Еля, лежавшая на кровати и теперь ярко освещенная, натянула на себя одеяло и сказала досадливо:
- Потуши, пожалуйста, Саша!.. Зачем зажег?.. Я хочу спать.
- Видишь ли, Еля... теперь двенадцатый... К двенадцати ты будешь у себя... Скажешь дома, что была в театре...
- Что-о? - поднялась на локте Еля и поглядела изумленно. - Где это "дома"?.. Я только здесь - дома!.. Зачем говорить глупости, Саша!
- Вот тебе раз!.. "Глупости"!..
Ревашов растерялся даже: обыкновенно в это время он отпускал женщин, и они весело уходили.

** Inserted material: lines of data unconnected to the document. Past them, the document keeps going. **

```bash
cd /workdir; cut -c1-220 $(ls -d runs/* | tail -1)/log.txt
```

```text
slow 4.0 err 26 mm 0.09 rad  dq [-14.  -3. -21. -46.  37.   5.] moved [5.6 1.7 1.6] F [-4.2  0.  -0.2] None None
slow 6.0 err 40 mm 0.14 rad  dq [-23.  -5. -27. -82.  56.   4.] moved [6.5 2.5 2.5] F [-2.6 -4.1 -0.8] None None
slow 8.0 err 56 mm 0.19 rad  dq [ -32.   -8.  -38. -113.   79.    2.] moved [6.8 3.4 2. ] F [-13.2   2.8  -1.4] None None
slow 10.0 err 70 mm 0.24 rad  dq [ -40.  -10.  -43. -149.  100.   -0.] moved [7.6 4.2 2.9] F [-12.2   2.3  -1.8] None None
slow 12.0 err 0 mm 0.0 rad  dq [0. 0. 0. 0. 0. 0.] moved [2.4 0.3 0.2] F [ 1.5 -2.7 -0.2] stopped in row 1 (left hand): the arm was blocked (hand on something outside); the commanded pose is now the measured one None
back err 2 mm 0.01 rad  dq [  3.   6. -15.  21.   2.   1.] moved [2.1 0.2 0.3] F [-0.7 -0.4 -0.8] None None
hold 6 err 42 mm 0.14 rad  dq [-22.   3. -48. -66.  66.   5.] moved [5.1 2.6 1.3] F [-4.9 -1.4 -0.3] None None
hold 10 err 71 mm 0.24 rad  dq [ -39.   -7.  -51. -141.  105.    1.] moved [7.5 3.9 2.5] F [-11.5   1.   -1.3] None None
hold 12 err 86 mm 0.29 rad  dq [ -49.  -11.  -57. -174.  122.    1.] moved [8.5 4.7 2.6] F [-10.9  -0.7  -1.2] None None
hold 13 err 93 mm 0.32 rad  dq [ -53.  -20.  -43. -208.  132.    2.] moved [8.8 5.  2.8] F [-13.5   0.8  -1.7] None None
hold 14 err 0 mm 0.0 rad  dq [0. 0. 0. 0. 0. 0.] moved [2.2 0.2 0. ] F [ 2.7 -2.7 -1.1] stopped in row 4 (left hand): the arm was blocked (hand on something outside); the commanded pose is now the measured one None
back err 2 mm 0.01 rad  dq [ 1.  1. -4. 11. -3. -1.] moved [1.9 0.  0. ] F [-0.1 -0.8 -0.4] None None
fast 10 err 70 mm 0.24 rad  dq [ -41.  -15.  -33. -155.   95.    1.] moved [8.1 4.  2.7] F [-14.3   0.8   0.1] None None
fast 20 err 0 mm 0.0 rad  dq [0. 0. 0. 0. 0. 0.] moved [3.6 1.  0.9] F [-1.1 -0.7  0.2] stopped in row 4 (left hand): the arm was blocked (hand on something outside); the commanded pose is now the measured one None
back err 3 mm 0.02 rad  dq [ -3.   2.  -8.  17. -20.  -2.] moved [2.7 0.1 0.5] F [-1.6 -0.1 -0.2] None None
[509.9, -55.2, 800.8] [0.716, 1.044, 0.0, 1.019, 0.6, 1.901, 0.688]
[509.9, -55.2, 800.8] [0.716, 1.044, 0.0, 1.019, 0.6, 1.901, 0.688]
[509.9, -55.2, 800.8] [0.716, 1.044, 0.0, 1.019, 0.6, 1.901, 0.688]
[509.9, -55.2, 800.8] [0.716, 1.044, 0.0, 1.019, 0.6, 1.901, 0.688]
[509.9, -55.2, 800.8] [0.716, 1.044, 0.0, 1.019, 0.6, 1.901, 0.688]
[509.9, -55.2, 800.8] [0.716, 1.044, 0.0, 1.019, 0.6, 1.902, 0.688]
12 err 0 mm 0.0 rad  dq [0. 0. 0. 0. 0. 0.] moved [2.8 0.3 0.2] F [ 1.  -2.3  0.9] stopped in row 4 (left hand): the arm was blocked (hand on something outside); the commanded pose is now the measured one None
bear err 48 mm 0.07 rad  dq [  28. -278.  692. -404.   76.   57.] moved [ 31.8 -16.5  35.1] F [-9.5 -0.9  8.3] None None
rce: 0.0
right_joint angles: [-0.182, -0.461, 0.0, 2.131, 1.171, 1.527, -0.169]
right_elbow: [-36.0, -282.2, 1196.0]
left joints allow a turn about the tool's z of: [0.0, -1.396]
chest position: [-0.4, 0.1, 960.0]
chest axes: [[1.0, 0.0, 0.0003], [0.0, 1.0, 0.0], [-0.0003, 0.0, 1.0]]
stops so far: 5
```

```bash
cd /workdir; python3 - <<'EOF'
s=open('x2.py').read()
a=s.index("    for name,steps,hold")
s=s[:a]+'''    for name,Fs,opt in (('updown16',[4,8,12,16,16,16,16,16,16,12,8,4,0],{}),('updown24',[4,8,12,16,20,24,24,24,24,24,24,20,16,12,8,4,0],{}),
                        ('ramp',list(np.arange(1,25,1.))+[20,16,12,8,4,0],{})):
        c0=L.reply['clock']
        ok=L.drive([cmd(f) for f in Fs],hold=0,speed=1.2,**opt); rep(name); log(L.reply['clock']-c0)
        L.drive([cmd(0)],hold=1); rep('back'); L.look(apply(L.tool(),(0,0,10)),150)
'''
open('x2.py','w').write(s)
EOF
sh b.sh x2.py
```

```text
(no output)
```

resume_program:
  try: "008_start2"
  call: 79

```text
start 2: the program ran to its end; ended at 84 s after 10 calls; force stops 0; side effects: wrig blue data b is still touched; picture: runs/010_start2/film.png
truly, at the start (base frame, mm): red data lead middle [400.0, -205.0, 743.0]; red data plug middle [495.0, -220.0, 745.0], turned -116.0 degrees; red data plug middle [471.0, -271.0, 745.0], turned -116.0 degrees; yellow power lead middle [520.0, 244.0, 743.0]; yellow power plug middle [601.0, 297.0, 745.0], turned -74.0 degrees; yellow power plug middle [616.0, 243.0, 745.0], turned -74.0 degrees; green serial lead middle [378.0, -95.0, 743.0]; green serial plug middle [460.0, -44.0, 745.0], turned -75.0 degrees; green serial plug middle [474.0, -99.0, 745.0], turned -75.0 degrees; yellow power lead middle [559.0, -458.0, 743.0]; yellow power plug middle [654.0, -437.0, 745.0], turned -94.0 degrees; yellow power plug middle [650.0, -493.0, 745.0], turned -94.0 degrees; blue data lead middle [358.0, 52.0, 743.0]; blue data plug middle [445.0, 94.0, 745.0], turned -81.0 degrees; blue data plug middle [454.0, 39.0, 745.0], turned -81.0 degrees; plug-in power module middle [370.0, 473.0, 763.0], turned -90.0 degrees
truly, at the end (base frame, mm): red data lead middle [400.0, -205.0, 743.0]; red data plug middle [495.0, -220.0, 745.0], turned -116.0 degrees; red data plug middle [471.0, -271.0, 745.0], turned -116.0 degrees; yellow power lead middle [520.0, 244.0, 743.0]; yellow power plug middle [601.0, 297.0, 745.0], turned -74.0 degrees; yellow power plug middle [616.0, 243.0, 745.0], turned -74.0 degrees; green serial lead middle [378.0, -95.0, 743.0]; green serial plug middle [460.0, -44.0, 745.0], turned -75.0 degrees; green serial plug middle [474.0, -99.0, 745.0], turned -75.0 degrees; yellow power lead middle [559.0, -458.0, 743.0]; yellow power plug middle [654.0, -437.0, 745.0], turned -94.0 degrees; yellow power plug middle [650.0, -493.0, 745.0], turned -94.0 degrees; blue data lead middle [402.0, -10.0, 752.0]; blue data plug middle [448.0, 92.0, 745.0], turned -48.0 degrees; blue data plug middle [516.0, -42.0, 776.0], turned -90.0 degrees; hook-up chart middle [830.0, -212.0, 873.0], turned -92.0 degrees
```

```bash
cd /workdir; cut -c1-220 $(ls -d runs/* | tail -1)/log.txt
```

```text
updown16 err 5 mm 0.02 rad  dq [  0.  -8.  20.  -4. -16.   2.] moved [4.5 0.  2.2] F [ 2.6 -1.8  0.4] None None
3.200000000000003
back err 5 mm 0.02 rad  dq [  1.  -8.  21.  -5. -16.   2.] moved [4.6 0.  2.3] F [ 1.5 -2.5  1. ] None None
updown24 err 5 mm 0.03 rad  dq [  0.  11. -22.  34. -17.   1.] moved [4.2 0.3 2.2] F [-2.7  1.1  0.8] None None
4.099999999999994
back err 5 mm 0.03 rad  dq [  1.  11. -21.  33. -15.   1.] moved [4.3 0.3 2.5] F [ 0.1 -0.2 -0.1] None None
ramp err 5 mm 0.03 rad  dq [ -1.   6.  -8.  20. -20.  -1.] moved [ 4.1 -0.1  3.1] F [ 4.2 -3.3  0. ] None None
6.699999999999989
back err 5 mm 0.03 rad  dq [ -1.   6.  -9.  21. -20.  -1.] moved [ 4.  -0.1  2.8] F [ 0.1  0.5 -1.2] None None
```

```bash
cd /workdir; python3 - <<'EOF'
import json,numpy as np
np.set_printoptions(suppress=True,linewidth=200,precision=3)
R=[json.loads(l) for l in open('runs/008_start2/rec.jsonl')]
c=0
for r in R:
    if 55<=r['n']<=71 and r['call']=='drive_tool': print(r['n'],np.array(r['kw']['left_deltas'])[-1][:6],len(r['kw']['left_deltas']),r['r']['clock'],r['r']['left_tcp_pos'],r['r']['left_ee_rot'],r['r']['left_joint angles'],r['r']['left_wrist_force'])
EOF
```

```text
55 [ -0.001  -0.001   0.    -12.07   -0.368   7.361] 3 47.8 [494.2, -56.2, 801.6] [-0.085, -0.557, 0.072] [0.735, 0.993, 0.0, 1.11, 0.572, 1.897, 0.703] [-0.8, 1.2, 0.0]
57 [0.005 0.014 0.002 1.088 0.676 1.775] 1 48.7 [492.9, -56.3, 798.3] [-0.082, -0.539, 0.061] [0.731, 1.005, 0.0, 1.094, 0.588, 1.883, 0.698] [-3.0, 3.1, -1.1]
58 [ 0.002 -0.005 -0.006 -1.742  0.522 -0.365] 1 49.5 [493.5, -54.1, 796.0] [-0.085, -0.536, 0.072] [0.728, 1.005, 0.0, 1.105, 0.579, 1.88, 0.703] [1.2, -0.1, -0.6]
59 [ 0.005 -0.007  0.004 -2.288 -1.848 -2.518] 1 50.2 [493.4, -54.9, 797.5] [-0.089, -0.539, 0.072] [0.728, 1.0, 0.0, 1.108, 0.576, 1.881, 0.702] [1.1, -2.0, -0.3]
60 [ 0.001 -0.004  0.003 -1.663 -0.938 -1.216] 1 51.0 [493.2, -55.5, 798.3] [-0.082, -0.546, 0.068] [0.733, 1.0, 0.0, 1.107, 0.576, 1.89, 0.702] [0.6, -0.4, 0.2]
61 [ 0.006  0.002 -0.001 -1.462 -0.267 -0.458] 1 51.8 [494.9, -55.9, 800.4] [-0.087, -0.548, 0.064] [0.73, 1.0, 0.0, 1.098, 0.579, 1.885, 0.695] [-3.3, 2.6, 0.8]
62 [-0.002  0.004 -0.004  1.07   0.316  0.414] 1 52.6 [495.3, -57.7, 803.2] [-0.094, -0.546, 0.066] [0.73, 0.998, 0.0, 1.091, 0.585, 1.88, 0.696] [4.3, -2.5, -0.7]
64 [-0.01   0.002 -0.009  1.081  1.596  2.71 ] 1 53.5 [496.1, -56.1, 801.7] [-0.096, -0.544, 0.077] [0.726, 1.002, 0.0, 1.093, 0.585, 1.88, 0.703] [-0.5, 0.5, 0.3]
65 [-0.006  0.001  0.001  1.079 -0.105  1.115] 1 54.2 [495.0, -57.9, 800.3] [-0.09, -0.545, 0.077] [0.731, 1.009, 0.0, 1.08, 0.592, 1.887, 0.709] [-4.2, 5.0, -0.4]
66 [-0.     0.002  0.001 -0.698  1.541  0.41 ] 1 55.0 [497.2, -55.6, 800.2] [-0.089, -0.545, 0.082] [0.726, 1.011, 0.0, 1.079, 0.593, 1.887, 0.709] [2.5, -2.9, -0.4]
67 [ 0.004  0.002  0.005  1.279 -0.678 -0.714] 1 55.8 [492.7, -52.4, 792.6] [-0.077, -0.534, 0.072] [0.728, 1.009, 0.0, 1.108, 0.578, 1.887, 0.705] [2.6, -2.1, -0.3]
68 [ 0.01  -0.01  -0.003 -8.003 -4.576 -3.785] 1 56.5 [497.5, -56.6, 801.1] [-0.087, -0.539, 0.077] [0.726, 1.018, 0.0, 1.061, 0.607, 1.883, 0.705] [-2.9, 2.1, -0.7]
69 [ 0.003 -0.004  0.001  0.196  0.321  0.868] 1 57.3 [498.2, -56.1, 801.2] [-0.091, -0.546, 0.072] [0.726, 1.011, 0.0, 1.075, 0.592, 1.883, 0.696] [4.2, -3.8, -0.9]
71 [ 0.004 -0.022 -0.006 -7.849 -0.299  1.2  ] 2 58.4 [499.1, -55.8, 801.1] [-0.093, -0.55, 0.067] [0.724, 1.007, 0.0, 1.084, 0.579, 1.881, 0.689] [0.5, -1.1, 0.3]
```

- Видишь ли, Еля, - мама будет думать бог знает что, если ты не вернешься... теперь же...
- Она и так думает бог знает что!.. Зачем, Саша, говорить чушь? Завтра мы ей напишем и пошлем с денщиком... Потуши, пожалуйста, свет!
- Гм... Может быть, ты... ты бы оделась, Еля, поужинать бы села?
- Да-а... Пожалуй, я бы чего-нибудь съела... Только одеваться, выходить... что ты?.. Я так угрелась уж... Будь добр, Саша, принеси мне чего-нибудь сюда.
- Гм, да-а... "Смотрите, дети, на нее!" - продекламировал полковник задумчиво.
Он вышел снова в столовую, еще выпил немного рому, еще съел ломтик сыру, намазав на него паюсной икры... Потом совершенно непроизвольно (потому что сказала что-то об еде Еля) взял коробку шпротов и коробку сардин, поставил на тарелку, посвистал тихонько, соображая, что надо еще, - прибавил три ломтика булки и вилку.